Junto com o cabelo crespo assumido, solto, ao vento, veio a maioridade dos 18 anos e mais uma crise: a do “quem eu sou?”. A prisão do “Patinho Feio” se despedia e vinha o mito da “mulata típica brasileira”. Comecei a passar pelo processo de hipersexualização do meu corpo. Que passou uma vida sendo rejeitado e de repente ele se transformara no objeto de desejo de homens de todos os tipos. Eu não entendia nada: fiquei bonita da noite para o dia? As inquietações continuavam. E, com isso, pequenas mudanças no meu comportamento começaram a surgir: o modo de me vestir, me relacionar comigo mesma e com os outros, a fazer e pensar teatro. Eu estava renascendo ali, mais confiante e firme na vida. E é nesta transição que veio meu encontro com a Cultura Popular, finalmente!

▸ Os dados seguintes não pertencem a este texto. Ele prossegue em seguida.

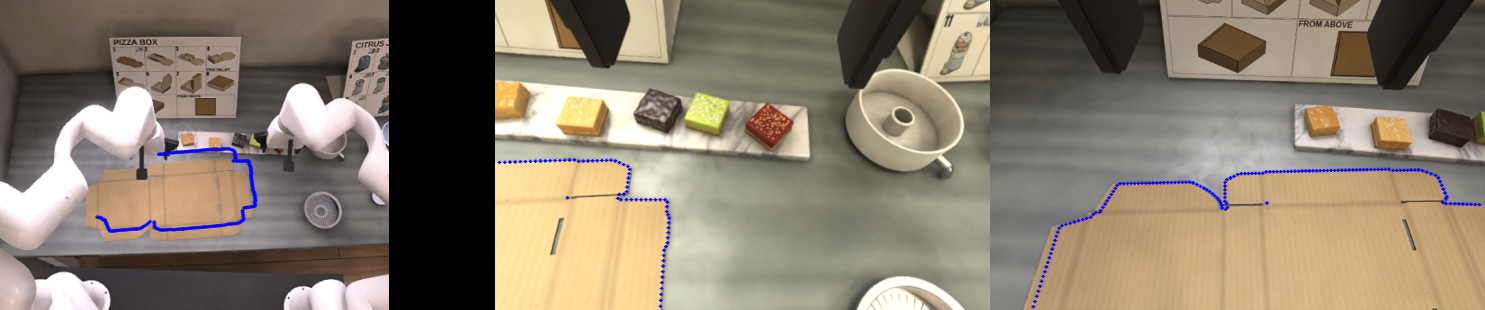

Foi numa terça qualquer, no primeiro semestre de 2016, que a professora de Jogos Teatrais faltou, e não nos avisou. Tínhamos um professor substituto, que ela mesma se encarregou de convidar e acertar, nos aguardando na sala. Não sabíamos da falta dela e para nossa surpresa, quando entramos na sala, nos deparamos com um homem negro, mais velho, baixinho, robusto e cheio de simpatia, munido de uma caixinha do divino e um cavaquinho. Tinha voz grave, jeito ressabiado e sorriso todo aberto e encantador. Apresentou-se: - “bom dia turma, sou eu, Tião Carvalho, e vim hoje aqui brincar com vocês”.